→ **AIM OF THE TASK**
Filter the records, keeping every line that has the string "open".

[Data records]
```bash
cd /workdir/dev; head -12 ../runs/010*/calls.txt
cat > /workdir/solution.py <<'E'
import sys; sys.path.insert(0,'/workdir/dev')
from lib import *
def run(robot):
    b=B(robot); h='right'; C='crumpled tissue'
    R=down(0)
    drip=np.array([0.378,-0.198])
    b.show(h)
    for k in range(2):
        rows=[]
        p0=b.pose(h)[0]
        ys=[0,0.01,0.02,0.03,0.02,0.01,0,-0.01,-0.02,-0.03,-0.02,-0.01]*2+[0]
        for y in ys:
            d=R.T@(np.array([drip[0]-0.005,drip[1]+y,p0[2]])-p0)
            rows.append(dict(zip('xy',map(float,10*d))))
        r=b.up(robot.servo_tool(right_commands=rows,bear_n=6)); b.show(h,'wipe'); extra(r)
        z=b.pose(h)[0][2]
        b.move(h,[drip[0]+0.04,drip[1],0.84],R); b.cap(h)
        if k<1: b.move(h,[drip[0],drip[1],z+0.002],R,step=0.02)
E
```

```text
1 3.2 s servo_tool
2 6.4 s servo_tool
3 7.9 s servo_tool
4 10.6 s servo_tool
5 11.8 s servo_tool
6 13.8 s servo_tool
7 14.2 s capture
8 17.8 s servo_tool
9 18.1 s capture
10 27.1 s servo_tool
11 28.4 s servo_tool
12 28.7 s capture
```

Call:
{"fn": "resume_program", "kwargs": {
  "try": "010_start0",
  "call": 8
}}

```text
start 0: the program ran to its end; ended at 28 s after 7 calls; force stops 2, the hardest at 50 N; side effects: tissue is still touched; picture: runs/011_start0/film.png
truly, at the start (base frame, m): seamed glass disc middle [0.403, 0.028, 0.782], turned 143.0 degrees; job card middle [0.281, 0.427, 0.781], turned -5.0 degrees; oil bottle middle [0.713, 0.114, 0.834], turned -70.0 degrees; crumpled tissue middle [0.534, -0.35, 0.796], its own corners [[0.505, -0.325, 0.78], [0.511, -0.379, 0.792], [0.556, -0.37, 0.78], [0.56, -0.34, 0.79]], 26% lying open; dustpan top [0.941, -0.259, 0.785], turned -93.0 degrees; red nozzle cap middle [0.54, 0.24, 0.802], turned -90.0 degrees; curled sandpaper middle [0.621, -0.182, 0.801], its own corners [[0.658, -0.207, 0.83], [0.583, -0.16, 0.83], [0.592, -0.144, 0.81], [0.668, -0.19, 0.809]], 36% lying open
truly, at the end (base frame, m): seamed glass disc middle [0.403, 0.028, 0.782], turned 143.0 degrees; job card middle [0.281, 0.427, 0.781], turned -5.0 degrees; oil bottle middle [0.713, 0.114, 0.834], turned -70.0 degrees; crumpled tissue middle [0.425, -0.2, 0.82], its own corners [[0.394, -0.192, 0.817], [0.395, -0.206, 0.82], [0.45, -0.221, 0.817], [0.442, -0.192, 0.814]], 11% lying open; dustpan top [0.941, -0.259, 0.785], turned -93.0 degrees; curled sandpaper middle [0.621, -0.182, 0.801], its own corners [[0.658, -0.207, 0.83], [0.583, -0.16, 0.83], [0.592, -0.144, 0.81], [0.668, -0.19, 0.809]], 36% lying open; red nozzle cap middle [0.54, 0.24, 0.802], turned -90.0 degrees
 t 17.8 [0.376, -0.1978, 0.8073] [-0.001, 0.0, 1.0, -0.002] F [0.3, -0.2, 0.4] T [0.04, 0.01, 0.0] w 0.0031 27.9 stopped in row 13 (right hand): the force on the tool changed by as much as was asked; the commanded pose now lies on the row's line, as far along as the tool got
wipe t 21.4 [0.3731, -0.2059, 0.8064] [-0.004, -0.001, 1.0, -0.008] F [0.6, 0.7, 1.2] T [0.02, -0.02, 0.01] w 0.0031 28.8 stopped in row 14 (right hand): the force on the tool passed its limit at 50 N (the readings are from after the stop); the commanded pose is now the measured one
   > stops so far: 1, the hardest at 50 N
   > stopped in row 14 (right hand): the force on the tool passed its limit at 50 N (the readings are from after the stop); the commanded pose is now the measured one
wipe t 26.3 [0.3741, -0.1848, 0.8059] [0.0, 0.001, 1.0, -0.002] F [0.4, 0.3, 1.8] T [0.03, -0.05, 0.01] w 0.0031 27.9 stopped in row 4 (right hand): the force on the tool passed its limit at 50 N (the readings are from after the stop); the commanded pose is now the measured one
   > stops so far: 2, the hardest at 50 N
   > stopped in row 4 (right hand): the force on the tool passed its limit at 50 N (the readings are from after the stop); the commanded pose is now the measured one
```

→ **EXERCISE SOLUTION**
truly, at the start (base frame, m): seamed glass disc middle [0.403, 0.028, 0.782], turned 143.0 degrees; job card middle [0.281, 0.427, 0.781], turned -5.0 degrees; oil bottle middle [0.713, 0.114, 0.834], turned -70.0 degrees; crumpled tissue middle [0.534, -0.35, 0.796], its own corners [[0.505, -0.325, 0.78], [0.511, -0.379, 0.792], [0.556, -0.37, 0.78], [0.56, -0.34, 0.79]], 26% lying open; dustpan top [0.941, -0.259, 0.785], turned -93.0 degrees; red nozzle cap middle [0.54, 0.24, 0.802], turned -90.0 degrees; curled sandpaper middle [0.621, -0.182, 0.801], its own corners [[0.658, -0.207, 0.83], [0.583, -0.16, 0.83], [0.592, -0.144, 0.81], [0.668, -0.19, 0.809]], 36% lying open
truly, at the end (base frame, m): seamed glass disc middle [0.403, 0.028, 0.782], turned 143.0 degrees; job card middle [0.281, 0.427, 0.781], turned -5.0 degrees; oil bottle middle [0.713, 0.114, 0.834], turned -70.0 degrees; crumpled tissue middle [0.425, -0.2, 0.82], its own corners [[0.394, -0.192, 0.817], [0.395, -0.206, 0.82], [0.45, -0.221, 0.817], [0.442, -0.192, 0.814]], 11% lying open; dustpan top [0.941, -0.259, 0.785], turned -93.0 degrees; curled sandpaper middle [0.621, -0.182, 0.801], its own corners [[0.658, -0.207, 0.83], [0.583, -0.16, 0.83], [0.592, -0.144, 0.81], [0.668, -0.19, 0.809]], 36% lying open; red nozzle cap middle [0.54, 0.24, 0.802], turned -90.0 degrees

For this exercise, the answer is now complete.